Some might be surprised, perhaps, to hear this: sometimes I wish, in an alternate universe, that I had been born in Israel. (That's very alternate indeed, because I happen to be somewhat older than Israel, but no matter.) It seems to be the only place where you can have a decent discussion about the Middle East.
There is a passionate debate going on in Israel at the moment. It has to do with an organization called the New Israel Fund, which, thanks to a right-wing student group called Im Tirtzu, is now in the centre of a controversy that extends from the street to the Knesset.
Briefly, and I shall try to refrain from offering my own take on this, Im Tirtzu has sourced a number of negative references to the Israeli Defence Force found in the Goldstone Report to several NGOs that have received money from the NIF.
The fallout has been swift and amazing. A veteran columnist at the Jerusalem Post, Naomi Chazan, who is also the NIF President, has been summarily fired. An invitation to her from the Union for Progressive Judaism in Australia has been abruptly cancelled because of the controversy. And everybody's talking.
It's really worth reading a number of commentators to get the flavour. Perhaps the most noticeable thing--obviously, given the locus and the ethnicity of most of the folks in the brawl--is the absence of the a-word. No one is being silenced or distracted in that stupid and dishonest way with which we in Canada are all too familiar. It's a bare-knuckle, no-holds-barred verbal combat, not necessarily respectful or decorous, often not, in fact, but it's on topic. And, if you follow the links, you will see that there are far more than two intractable sides to the question--there are many sides, of both the tractable and intractable varieties. Everyone in Canada who has a position on Middle Eastern affairs, no matter what that position is, can find his or her counterpart in Israel.
Goldstone, unsurprisingly, comes in for his share of criticism. He has recently been subjected, unfortunately, to some of the same hyperbolic ranting that breaks out in Canada whenever the topic of the Middle East comes up. But this sort of thing seems to be the exception, and in any case the conversation has shifted now, from the contents of his report, which do not escape critique from partisans on all sides--but rather, to how those contents were compiled.

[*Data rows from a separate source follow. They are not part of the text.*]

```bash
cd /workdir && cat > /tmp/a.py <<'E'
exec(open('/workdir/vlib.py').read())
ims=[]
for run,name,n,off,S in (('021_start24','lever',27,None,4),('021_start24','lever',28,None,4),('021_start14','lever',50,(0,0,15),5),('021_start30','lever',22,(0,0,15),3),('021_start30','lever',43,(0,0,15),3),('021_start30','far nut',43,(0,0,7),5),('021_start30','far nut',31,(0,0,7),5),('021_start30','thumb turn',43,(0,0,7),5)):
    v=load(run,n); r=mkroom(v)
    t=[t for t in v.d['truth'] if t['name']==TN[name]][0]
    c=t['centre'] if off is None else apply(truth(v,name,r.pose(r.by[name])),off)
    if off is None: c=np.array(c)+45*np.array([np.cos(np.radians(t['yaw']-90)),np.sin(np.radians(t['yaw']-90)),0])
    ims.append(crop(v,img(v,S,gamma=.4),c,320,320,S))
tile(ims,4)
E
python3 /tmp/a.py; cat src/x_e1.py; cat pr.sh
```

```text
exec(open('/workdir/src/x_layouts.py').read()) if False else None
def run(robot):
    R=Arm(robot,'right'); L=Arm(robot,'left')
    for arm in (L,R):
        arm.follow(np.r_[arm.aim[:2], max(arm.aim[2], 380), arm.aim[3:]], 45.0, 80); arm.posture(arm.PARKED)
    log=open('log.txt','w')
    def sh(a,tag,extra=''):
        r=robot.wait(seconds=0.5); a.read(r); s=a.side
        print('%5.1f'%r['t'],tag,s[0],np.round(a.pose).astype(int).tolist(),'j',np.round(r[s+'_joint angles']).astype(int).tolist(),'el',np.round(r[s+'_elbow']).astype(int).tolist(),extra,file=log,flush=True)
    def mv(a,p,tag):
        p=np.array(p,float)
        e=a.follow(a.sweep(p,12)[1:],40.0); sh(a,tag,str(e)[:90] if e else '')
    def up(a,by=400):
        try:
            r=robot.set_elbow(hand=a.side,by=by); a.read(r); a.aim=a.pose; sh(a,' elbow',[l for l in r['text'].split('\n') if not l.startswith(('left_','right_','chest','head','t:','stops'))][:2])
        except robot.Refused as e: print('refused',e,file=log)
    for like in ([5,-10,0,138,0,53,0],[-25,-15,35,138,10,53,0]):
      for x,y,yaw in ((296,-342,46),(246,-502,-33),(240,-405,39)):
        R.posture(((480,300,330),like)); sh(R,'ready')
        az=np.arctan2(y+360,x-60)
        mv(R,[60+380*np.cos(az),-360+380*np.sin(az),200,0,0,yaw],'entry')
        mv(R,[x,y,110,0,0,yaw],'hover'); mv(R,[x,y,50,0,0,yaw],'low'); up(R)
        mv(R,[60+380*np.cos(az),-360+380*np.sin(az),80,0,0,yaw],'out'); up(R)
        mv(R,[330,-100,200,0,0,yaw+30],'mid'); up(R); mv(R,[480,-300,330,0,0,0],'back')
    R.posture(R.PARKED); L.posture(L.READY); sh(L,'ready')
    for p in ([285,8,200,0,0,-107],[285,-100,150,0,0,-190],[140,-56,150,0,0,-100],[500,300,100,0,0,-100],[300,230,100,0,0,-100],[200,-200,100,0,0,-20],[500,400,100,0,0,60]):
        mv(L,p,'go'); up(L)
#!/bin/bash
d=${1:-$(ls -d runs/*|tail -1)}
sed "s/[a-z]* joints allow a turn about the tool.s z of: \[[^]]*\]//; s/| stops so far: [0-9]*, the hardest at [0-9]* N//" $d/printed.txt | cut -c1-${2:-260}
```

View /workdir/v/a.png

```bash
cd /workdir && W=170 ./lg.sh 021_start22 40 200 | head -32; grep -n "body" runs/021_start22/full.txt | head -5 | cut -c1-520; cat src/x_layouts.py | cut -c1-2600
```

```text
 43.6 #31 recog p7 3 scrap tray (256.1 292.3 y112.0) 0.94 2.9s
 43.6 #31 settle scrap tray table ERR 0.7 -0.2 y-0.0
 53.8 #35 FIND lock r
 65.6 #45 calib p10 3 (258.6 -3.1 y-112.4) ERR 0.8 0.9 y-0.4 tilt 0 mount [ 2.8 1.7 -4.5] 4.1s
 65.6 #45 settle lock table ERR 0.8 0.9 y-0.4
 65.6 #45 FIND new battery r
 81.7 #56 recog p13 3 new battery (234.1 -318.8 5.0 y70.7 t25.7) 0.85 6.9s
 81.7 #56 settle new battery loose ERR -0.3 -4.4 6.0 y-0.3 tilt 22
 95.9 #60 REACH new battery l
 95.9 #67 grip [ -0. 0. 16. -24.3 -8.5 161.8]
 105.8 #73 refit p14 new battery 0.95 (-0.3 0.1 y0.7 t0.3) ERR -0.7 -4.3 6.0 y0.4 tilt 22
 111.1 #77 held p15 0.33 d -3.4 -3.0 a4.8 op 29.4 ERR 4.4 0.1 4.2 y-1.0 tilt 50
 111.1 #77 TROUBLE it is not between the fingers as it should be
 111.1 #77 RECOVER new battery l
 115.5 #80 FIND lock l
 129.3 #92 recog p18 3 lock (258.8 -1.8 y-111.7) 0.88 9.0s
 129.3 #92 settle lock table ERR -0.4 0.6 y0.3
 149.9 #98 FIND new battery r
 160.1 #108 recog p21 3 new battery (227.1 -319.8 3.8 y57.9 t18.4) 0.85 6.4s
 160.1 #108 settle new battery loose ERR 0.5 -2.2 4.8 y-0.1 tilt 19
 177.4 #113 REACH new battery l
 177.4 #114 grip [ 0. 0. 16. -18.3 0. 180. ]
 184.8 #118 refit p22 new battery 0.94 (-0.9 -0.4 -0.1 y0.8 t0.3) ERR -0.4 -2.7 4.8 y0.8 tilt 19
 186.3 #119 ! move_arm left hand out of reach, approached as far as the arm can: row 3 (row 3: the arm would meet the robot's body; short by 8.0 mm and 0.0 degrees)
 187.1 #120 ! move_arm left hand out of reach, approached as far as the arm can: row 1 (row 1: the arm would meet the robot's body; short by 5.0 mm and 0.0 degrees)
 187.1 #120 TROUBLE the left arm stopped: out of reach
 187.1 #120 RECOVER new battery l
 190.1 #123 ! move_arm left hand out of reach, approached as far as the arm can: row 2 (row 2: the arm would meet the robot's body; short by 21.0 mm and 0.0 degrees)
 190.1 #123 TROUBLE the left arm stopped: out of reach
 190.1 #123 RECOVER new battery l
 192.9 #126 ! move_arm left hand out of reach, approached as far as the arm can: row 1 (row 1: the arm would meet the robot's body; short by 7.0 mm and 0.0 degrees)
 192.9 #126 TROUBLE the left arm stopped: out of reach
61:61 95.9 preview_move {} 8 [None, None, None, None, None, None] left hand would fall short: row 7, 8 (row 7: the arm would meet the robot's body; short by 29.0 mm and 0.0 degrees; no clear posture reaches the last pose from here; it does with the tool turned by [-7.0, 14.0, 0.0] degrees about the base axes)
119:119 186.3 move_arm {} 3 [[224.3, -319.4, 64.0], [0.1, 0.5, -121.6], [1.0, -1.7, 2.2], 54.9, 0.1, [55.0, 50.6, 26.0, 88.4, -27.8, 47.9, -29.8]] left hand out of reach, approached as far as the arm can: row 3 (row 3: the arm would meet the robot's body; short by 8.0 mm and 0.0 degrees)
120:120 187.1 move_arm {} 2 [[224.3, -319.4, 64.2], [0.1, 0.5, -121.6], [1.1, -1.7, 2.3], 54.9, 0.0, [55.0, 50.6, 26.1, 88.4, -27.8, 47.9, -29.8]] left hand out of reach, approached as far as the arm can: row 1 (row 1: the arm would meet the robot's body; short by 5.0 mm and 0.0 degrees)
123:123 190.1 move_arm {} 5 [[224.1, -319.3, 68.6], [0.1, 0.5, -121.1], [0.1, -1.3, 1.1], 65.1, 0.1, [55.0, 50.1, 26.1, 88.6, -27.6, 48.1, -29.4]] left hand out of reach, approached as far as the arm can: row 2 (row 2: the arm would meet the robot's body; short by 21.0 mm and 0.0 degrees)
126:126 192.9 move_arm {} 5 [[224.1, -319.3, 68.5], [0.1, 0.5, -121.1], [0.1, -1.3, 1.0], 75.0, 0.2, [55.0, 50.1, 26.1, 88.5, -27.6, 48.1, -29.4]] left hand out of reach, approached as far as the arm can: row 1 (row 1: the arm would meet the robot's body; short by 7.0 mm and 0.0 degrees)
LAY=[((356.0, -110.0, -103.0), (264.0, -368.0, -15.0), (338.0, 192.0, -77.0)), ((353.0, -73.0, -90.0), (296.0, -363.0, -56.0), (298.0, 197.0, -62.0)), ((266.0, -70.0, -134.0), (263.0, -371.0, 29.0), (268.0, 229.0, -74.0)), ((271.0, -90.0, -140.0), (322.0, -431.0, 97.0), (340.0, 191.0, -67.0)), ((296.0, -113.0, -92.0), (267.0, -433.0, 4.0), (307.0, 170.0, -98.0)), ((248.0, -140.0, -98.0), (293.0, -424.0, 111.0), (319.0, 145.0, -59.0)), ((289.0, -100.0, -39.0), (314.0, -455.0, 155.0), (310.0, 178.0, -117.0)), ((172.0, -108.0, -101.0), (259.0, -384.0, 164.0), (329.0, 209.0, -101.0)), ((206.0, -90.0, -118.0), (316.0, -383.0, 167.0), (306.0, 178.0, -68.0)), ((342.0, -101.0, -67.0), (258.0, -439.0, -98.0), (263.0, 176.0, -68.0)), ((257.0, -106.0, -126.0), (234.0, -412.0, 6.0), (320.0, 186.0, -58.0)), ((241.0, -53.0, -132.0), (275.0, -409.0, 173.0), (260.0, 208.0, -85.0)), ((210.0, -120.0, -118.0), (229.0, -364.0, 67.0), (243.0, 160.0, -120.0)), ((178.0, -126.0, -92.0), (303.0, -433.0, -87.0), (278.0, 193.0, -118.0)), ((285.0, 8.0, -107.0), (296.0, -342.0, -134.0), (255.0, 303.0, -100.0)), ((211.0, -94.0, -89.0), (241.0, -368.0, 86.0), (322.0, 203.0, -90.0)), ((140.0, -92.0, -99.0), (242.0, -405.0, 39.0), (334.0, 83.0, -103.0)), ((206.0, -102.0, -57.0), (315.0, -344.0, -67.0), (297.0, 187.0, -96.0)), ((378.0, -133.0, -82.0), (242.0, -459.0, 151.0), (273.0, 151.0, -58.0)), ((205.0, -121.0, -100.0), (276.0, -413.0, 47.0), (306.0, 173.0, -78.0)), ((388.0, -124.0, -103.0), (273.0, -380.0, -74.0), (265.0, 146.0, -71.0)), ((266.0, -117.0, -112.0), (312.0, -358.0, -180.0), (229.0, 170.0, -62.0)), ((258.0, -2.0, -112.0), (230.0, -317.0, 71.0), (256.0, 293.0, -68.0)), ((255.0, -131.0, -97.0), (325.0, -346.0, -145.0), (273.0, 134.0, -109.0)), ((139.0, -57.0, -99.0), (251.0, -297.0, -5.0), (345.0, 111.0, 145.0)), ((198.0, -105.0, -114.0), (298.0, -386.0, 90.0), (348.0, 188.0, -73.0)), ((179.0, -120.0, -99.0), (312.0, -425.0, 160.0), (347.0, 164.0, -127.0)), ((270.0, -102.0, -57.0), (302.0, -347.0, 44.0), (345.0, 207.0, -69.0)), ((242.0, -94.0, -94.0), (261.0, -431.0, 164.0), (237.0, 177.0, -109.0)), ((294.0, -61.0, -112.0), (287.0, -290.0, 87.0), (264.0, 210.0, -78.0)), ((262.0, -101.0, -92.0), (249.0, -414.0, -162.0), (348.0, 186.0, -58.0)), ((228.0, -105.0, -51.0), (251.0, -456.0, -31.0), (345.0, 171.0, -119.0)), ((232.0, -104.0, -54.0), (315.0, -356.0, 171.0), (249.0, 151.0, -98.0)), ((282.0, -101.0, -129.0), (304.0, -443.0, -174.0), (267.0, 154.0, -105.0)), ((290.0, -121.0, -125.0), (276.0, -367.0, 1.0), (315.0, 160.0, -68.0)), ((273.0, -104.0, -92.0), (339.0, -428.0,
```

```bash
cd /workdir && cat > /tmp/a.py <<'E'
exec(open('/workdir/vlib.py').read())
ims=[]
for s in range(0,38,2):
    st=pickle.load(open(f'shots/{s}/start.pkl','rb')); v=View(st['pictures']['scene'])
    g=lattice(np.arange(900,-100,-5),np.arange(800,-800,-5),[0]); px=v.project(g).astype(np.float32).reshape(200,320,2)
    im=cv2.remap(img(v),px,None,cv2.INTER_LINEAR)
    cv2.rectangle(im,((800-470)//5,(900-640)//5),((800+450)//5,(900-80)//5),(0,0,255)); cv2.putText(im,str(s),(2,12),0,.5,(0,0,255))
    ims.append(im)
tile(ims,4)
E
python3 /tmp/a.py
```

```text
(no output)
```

Here is a pretty good overview of the discussion, from the Washington bureau chief of JTA. Everybody is in there, from the NIF and Im Tirtzu, of course, to the far-right American pastor John Hagee and Peace Now.
And here are some of the voices raised in debate: Are the Goldstone criticisms of the IDF true? False? Does it matter? Is the use of caricature in the debate appropriate? Why has the IDF relied on some of the same sources for which NIF is now under attack? Are the NIF critics McCarthyist? Hey, NIF, you're too thin-skinned! How much criticism is too much criticism? The NIF is objectively pro-Iran! Your funding sources should be investigated! So should yours! We want dialogue! This is all very complicated!
Despite the seriousness of the issues at stake, it's a joyful noise. It makes the current Rights and Democracy talkfest here at home sound positively pallid by comparison. And it makes the Middle East debate in North America look frankly cartoonish--which it too often is, when it's allowed to happen at all.
We could learn something from the way these folks are carrying on. This is just how debate should be done: it's messy, frenetic, open-ended, meaty, with many sides digging deeply into the subject-matter. It makes me profoundly envious. A pity, isn't it, that it can't happen here?